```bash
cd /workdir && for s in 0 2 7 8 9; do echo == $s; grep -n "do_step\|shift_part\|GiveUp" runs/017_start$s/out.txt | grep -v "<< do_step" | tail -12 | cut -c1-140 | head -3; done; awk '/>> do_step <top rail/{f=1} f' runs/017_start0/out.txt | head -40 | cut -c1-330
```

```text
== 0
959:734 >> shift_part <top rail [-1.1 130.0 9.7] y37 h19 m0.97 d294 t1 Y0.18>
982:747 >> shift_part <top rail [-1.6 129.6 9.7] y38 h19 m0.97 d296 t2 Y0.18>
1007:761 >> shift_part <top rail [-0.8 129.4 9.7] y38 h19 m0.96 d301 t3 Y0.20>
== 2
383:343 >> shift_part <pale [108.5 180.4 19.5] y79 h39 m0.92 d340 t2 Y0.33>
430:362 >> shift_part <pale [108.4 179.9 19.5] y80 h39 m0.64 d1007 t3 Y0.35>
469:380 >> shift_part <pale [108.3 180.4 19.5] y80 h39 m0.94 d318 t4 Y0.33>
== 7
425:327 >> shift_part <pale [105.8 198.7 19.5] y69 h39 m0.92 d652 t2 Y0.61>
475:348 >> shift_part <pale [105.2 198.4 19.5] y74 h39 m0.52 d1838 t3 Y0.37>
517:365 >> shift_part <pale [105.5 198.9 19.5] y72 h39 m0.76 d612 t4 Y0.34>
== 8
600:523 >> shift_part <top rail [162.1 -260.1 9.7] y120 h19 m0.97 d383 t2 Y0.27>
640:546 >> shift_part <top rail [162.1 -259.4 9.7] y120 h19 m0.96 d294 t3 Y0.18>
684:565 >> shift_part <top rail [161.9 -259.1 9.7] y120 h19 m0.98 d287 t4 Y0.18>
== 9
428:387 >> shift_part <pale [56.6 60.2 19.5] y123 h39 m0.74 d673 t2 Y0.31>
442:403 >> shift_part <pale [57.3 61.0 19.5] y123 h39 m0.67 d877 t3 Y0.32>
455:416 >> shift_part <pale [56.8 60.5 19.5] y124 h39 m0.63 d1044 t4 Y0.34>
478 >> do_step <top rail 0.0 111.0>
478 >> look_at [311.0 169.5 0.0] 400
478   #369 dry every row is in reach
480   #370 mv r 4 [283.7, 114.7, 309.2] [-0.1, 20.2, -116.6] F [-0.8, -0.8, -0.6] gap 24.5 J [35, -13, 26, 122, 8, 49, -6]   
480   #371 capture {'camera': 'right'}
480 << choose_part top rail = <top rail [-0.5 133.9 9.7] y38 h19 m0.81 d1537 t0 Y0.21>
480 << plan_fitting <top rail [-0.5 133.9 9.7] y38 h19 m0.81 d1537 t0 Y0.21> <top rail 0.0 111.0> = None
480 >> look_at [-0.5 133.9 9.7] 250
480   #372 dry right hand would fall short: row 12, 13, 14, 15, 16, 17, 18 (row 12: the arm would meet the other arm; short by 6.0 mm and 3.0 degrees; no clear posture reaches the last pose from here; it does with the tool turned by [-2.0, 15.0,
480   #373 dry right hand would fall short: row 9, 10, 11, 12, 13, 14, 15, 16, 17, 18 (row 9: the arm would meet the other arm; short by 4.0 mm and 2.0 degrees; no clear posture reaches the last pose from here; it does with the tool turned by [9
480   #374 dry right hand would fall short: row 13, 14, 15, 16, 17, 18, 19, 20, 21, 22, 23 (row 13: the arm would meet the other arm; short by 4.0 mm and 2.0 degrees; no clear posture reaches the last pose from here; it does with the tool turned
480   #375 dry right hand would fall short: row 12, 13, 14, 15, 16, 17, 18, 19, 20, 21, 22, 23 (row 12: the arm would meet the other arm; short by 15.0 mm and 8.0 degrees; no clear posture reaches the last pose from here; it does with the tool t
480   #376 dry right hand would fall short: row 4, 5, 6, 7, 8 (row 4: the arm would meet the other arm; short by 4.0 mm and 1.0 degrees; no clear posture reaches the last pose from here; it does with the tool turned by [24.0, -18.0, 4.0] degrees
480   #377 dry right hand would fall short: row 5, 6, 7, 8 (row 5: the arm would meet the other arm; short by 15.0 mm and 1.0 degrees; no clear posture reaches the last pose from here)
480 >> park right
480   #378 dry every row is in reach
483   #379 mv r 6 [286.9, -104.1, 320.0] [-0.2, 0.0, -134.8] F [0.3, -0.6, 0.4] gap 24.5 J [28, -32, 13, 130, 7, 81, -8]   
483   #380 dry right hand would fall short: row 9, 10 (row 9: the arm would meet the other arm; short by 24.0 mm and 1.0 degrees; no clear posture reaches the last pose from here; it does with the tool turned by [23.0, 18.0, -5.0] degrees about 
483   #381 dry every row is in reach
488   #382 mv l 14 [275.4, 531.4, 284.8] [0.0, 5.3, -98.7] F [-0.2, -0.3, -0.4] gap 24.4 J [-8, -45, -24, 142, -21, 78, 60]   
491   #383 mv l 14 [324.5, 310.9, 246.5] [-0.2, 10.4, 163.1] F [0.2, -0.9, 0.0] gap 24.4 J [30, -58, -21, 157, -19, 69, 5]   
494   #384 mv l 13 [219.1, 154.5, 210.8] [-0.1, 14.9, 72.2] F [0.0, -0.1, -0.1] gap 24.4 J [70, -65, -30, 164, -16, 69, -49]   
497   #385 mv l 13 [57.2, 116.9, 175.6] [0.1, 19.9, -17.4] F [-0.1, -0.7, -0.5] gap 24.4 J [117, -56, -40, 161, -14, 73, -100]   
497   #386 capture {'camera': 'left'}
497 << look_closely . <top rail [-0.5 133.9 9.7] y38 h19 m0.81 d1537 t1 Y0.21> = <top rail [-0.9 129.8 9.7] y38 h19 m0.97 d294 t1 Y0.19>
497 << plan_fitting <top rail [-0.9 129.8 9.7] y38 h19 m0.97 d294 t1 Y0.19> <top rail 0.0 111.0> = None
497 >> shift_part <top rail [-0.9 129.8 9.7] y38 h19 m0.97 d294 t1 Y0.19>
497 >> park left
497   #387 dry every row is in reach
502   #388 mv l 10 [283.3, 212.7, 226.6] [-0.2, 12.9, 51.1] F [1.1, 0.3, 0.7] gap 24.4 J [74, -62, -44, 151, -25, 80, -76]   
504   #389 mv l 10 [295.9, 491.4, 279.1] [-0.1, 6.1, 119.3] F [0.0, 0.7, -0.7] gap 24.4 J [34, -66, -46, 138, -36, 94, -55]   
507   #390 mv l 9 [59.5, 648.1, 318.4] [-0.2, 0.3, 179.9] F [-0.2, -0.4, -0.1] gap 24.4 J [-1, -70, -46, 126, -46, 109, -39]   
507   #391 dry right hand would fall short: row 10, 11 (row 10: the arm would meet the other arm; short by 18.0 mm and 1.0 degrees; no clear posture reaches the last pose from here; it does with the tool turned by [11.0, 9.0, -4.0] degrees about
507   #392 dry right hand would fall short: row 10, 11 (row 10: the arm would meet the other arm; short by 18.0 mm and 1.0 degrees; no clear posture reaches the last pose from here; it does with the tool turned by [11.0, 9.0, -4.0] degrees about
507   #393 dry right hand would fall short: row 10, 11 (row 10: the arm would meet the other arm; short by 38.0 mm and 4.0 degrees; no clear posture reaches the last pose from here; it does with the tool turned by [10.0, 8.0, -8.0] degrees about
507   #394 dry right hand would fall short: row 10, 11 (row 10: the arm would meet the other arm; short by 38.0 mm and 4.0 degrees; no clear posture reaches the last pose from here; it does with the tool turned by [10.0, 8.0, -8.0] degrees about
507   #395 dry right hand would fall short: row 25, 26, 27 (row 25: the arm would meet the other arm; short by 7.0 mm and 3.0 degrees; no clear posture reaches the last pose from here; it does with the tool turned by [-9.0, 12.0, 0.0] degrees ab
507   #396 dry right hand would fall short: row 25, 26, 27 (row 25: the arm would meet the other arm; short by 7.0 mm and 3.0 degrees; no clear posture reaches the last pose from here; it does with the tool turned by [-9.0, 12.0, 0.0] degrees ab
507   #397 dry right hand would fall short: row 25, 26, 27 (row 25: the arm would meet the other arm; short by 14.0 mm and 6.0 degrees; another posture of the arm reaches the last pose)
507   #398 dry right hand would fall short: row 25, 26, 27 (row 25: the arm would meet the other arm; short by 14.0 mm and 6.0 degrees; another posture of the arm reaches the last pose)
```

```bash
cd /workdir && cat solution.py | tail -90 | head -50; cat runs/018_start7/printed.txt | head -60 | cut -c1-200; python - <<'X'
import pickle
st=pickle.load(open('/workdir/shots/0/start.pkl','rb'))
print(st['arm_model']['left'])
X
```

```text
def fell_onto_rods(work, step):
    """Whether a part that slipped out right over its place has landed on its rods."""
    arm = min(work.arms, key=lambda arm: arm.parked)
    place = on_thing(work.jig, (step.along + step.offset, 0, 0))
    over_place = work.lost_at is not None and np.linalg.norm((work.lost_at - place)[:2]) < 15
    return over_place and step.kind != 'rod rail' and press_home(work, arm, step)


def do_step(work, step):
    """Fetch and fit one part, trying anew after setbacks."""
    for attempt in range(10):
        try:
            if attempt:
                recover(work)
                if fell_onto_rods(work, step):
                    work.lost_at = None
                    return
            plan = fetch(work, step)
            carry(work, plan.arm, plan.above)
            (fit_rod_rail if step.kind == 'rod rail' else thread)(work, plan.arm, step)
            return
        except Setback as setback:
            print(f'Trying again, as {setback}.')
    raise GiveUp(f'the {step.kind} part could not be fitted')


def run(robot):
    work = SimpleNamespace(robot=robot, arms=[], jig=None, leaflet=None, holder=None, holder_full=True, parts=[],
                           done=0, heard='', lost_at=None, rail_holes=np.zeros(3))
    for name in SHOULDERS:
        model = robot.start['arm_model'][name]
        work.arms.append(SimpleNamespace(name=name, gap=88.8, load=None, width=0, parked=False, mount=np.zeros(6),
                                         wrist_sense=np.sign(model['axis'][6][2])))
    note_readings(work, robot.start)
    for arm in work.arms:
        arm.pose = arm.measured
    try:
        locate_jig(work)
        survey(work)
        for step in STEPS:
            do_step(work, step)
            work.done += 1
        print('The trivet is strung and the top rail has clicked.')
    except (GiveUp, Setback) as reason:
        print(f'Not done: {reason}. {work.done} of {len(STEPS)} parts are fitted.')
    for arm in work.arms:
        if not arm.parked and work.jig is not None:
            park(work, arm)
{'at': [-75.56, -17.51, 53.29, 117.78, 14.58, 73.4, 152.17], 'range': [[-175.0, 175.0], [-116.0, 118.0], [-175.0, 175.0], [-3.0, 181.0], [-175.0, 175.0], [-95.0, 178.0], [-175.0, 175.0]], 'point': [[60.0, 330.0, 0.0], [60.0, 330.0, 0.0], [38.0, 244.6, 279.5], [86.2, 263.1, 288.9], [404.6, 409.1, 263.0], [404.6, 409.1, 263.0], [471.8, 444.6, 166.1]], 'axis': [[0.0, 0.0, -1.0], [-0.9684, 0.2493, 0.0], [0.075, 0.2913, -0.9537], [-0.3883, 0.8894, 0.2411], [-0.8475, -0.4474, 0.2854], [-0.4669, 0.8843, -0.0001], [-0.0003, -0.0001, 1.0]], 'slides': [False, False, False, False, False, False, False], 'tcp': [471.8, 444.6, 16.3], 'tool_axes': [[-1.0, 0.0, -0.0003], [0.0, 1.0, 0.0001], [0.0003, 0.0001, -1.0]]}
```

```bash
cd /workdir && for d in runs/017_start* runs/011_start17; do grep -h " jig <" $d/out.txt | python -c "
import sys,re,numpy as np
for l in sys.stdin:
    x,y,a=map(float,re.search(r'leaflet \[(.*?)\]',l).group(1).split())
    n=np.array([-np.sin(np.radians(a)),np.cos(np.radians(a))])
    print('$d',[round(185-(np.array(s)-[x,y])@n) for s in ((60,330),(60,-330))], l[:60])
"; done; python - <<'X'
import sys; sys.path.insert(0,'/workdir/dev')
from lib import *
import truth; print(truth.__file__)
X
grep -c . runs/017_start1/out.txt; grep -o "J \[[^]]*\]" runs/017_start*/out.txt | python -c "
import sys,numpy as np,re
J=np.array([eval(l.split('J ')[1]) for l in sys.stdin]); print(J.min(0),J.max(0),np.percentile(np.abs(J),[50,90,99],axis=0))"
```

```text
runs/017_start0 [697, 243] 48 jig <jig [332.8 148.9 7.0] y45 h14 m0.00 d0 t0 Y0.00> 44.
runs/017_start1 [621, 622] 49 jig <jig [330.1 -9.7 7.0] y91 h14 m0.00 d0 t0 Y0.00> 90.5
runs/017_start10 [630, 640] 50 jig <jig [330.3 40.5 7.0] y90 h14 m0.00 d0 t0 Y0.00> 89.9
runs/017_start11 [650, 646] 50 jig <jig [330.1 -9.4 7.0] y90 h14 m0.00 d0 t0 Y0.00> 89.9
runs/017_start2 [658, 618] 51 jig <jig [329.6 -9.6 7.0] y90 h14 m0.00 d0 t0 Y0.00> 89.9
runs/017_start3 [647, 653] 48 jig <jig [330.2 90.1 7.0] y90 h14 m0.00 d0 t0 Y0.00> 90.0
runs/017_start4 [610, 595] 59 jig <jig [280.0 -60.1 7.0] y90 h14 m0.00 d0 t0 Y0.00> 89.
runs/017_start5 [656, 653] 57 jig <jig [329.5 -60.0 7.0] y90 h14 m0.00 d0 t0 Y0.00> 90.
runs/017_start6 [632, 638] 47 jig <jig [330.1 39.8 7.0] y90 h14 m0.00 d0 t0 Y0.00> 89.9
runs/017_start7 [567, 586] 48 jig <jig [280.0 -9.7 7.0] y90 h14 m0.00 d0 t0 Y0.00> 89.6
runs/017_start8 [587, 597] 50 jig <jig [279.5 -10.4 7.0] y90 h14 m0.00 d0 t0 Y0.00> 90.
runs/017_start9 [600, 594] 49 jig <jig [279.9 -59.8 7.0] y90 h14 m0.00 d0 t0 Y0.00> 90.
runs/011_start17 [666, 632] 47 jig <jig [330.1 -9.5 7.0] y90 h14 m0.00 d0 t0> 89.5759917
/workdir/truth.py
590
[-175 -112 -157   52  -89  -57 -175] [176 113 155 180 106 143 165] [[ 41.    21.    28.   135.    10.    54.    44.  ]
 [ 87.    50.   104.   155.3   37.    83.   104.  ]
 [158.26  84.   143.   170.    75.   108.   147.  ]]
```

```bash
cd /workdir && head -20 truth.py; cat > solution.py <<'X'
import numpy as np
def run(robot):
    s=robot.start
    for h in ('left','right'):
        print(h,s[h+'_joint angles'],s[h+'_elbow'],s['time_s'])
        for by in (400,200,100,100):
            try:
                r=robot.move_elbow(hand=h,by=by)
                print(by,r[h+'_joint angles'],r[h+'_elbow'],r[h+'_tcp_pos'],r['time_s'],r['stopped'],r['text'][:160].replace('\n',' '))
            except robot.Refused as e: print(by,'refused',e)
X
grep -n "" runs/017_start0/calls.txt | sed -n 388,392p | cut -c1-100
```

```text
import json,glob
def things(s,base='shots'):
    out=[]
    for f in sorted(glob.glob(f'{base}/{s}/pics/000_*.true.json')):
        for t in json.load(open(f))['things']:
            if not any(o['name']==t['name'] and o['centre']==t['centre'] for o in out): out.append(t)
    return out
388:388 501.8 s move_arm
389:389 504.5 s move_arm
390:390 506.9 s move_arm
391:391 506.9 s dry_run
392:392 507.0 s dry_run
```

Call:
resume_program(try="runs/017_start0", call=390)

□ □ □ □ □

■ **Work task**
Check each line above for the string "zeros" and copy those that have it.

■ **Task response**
                           done=0, heard='', lost_at=None, rail_holes=np.zeros(3))
        work.arms.append(SimpleNamespace(name=name, gap=88.8, load=None, width=0, parked=False, mount=np.zeros(6),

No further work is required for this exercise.